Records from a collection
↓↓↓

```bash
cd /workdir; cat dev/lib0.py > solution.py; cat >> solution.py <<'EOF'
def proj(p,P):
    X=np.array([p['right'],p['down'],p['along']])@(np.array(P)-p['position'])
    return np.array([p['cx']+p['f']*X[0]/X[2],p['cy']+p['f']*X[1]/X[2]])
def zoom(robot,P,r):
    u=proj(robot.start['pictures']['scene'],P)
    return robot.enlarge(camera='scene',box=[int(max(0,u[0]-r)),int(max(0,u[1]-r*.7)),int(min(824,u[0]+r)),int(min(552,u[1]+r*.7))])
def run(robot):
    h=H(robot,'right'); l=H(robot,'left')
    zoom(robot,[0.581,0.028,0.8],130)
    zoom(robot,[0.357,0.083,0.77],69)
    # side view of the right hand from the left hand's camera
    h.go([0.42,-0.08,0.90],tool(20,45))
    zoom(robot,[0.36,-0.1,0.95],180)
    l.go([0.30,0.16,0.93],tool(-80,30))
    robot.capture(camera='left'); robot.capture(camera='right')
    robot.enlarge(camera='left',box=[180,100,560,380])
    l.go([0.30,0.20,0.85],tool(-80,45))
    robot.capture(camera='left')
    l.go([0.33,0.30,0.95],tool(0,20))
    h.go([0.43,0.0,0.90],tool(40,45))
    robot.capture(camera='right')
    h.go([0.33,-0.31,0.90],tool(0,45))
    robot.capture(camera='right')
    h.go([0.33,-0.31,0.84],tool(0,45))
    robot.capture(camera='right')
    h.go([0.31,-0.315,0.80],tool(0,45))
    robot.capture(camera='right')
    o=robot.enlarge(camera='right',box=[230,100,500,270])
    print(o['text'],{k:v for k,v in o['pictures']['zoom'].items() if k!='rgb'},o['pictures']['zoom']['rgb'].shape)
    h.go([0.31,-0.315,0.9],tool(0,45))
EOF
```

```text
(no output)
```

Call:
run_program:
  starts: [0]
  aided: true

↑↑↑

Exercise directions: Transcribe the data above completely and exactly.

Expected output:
```bash
cd /workdir; cat dev/lib0.py > solution.py; cat >> solution.py <<'EOF'
def proj(p,P):
    X=np.array([p['right'],p['down'],p['along']])@(np.array(P)-p['position'])
    return np.array([p['cx']+p['f']*X[0]/X[2],p['cy']+p['f']*X[1]/X[2]])
def zoom(robot,P,r):
    u=proj(robot.start['pictures']['scene'],P)
    return robot.enlarge(camera='scene',box=[int(max(0,u[0]-r)),int(max(0,u[1]-r*.7)),int(min(824,u[0]+r)),int(min(552,u[1]+r*.7))])
def run(robot):
    h=H(robot,'right'); l=H(robot,'left')
    zoom(robot,[0.581,0.028,0.8],130)
    zoom(robot,[0.357,0.083,0.77],69)
    # side view of the right hand from the left hand's camera
    h.go([0.42,-0.08,0.90],tool(20,45))
    zoom(robot,[0.36,-0.1,0.95],180)
    l.go([0.30,0.16,0.93],tool(-80,30))
    robot.capture(camera='left'); robot.capture(camera='right')
    robot.enlarge(camera='left',box=[180,100,560,380])
    l.go([0.30,0.20,0.85],tool(-80,45))
    robot.capture(camera='left')
    l.go([0.33,0.30,0.95],tool(0,20))
    h.go([0.43,0.0,0.90],tool(40,45))
    robot.capture(camera='right')
    h.go([0.33,-0.31,0.90],tool(0,45))
    robot.capture(camera='right')
    h.go([0.33,-0.31,0.84],tool(0,45))
    robot.capture(camera='right')
    h.go([0.31,-0.315,0.80],tool(0,45))
    robot.capture(camera='right')
    o=robot.enlarge(camera='right',box=[230,100,500,270])
    print(o['text'],{k:v for k,v in o['pictures']['zoom'].items() if k!='rgb'},o['pictures']['zoom']['rgb'].shape)
    h.go([0.31,-0.315,0.9],tool(0,45))
EOF
```

```text
(no output)
```

Call:
run_program:
  starts: [0]
  aided: true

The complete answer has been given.